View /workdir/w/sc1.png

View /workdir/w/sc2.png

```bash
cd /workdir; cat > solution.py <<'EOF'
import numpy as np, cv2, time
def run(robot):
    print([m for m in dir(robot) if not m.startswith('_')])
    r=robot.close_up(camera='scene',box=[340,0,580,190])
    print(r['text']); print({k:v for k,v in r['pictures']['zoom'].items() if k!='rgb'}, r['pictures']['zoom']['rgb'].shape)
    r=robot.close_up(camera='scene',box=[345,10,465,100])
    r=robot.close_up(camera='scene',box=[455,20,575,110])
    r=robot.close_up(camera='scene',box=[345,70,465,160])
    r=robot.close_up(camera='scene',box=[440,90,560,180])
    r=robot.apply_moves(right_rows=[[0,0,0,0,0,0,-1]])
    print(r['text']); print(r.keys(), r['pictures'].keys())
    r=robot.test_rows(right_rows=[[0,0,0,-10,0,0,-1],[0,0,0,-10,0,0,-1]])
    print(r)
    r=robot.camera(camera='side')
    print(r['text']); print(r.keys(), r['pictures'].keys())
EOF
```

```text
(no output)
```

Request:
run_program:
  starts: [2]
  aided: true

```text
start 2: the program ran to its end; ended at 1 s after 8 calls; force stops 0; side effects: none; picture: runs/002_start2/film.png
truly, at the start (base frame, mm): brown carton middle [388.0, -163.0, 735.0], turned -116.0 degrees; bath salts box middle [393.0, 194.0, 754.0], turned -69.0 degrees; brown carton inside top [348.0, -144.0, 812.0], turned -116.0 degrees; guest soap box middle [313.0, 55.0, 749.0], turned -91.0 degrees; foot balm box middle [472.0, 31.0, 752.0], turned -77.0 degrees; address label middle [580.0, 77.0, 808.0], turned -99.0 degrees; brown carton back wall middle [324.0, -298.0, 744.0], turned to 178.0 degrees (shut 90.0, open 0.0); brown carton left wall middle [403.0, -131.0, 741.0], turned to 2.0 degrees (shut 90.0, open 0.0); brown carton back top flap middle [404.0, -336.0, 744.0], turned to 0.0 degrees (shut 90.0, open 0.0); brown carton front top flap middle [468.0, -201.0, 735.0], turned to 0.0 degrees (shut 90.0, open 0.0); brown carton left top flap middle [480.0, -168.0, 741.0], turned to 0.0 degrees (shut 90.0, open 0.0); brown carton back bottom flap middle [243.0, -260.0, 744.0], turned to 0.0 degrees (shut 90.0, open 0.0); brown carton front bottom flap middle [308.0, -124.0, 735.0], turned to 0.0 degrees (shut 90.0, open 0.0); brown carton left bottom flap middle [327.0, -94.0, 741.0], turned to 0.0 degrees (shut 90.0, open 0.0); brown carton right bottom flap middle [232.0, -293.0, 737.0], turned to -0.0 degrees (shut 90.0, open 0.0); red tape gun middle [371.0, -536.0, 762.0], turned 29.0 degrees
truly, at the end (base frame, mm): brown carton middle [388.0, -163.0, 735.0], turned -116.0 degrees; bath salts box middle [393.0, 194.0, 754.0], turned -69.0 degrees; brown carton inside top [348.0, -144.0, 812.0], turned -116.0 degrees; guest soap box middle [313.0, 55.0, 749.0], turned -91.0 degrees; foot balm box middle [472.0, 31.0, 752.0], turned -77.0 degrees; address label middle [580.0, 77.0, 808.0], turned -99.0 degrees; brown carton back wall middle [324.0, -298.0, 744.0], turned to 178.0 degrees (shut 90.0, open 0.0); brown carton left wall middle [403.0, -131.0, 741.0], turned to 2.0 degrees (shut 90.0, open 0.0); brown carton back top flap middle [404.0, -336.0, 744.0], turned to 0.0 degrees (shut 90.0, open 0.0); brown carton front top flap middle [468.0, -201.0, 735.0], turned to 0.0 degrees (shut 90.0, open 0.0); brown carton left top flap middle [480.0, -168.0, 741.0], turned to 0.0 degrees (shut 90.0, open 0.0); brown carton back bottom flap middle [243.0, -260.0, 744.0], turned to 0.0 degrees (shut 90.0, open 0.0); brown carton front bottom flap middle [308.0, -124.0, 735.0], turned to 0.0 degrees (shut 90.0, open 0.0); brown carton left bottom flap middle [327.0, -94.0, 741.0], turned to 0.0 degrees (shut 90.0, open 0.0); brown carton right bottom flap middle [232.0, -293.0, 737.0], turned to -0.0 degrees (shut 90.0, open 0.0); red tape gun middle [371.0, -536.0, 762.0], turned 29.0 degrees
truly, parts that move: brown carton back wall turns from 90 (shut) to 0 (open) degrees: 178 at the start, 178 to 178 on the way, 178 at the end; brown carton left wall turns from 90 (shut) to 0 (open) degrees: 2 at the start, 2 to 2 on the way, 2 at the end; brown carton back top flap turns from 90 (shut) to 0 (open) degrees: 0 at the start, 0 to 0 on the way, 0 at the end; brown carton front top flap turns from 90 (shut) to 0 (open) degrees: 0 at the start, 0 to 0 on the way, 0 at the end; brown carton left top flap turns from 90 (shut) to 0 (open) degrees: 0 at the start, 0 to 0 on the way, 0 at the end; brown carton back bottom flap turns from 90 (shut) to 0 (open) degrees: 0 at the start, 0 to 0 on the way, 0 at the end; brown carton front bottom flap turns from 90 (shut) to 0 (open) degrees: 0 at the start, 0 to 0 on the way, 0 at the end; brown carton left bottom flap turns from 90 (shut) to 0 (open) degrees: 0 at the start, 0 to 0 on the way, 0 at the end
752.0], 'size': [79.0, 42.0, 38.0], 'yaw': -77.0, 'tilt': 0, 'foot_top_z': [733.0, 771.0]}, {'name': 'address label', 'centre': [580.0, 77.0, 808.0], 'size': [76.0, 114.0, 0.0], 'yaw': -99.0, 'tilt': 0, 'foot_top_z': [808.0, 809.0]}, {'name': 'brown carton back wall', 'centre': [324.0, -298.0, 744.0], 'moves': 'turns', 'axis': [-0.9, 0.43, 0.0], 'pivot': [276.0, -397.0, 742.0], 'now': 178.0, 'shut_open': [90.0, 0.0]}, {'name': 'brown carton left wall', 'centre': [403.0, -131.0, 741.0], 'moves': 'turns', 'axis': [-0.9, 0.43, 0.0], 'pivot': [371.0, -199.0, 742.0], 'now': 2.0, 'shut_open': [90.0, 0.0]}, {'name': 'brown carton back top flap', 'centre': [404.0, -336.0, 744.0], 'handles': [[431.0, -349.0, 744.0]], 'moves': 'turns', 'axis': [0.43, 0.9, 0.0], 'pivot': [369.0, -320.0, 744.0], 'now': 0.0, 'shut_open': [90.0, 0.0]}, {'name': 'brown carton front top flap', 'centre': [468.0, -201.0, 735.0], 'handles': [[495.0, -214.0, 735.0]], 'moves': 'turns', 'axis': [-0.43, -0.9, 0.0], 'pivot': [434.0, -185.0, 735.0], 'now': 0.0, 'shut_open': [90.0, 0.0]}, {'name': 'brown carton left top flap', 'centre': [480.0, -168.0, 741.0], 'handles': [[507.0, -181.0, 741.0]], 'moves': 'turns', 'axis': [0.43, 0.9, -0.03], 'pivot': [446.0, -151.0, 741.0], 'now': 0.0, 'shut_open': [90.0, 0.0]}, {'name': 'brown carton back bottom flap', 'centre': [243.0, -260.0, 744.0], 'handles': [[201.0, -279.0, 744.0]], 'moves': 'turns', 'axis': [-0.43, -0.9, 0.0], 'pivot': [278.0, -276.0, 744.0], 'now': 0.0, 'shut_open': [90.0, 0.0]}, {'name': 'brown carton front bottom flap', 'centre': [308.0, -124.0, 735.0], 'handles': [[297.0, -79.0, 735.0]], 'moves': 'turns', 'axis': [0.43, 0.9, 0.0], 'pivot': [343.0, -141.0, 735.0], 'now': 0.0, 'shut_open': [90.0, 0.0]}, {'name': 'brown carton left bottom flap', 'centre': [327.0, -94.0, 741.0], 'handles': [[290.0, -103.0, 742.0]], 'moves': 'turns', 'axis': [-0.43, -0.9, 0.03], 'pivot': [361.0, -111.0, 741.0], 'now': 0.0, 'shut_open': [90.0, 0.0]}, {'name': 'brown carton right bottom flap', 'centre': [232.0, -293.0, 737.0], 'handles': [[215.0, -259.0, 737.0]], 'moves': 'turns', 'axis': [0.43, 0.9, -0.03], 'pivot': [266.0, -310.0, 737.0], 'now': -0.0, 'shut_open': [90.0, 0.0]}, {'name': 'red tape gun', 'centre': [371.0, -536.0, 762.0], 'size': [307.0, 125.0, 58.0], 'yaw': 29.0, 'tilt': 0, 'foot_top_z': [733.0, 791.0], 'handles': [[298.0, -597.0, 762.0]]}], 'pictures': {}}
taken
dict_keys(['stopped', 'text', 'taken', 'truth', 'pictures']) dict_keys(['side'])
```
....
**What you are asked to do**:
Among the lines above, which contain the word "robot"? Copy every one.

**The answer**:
def run(robot):
    print([m for m in dir(robot) if not m.startswith('_')])
    r=robot.close_up(camera='scene',box=[340,0,580,190])
    r=robot.close_up(camera='scene',box=[345,10,465,100])
    r=robot.close_up(camera='scene',box=[455,20,575,110])
    r=robot.close_up(camera='scene',box=[345,70,465,160])
    r=robot.close_up(camera='scene',box=[440,90,560,180])
    r=robot.apply_moves(right_rows=[[0,0,0,0,0,0,-1]])
    r=robot.test_rows(right_rows=[[0,0,0,-10,0,0,-1],[0,0,0,-10,0,0,-1]])
    r=robot.camera(camera='side')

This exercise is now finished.